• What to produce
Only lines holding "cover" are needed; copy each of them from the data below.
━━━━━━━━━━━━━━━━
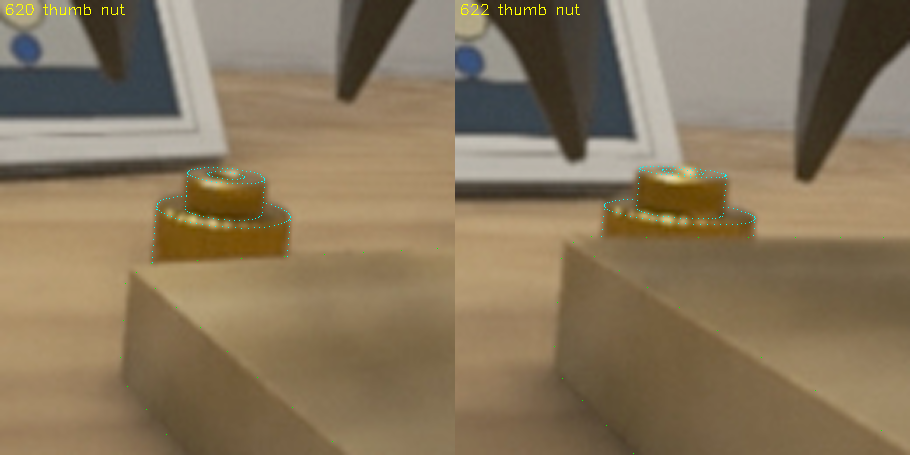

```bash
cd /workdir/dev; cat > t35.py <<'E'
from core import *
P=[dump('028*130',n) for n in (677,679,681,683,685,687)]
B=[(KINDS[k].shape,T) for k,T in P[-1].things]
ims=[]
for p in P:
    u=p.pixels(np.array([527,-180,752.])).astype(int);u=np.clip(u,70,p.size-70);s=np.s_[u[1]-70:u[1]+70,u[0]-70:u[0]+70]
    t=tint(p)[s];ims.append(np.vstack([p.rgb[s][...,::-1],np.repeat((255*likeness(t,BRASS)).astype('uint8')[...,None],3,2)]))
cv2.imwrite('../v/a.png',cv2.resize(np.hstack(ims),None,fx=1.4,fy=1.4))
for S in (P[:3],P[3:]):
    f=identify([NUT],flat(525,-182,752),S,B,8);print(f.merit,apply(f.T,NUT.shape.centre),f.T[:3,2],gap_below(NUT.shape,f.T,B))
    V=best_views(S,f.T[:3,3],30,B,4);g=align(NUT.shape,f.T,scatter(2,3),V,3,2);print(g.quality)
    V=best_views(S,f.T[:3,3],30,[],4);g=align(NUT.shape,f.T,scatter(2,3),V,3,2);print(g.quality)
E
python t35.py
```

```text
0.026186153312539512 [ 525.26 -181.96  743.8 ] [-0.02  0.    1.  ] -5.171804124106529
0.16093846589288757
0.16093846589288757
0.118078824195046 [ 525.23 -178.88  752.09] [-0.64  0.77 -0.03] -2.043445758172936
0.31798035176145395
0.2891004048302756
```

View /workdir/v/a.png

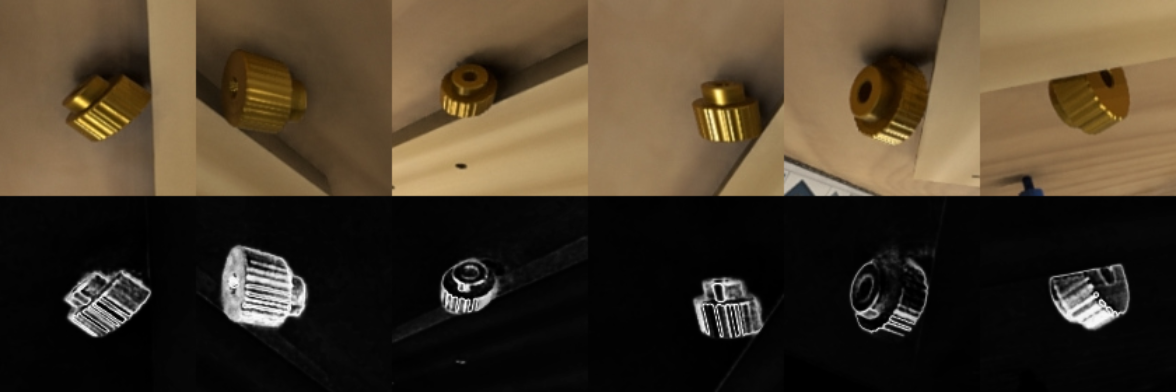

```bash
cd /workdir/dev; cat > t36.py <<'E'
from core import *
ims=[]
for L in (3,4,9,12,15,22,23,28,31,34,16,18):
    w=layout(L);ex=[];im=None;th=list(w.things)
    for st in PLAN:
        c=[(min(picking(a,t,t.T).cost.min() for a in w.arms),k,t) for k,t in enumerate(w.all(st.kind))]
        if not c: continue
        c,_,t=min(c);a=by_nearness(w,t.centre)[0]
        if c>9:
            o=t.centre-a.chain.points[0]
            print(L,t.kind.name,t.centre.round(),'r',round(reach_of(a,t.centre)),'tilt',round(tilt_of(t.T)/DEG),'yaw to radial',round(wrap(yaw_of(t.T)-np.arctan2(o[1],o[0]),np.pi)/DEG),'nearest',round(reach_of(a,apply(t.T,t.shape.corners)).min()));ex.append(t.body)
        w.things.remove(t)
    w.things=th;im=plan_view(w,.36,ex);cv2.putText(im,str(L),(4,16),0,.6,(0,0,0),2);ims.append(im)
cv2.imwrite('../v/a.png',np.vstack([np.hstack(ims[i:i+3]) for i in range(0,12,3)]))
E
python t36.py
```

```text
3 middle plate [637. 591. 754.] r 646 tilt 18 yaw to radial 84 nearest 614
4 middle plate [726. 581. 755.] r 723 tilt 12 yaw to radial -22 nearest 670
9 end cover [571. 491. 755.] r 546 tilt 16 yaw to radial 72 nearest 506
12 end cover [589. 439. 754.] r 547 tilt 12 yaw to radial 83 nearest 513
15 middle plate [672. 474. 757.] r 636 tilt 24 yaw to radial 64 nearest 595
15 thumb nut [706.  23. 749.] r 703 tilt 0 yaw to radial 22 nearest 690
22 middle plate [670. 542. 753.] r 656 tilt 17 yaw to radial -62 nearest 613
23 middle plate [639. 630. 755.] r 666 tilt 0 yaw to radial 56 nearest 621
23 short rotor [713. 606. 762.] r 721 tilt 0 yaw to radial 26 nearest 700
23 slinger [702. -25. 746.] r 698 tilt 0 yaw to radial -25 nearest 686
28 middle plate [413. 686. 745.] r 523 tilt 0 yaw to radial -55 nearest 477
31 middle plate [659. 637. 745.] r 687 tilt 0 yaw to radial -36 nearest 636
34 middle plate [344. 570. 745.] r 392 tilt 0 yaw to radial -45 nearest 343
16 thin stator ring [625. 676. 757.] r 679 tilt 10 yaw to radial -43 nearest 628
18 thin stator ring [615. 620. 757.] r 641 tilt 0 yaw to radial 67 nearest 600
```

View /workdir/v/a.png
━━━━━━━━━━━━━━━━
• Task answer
9 end cover [571. 491. 755.] r 546 tilt 16 yaw to radial 72 nearest 506
12 end cover [589. 439. 754.] r 547 tilt 12 yaw to radial 83 nearest 513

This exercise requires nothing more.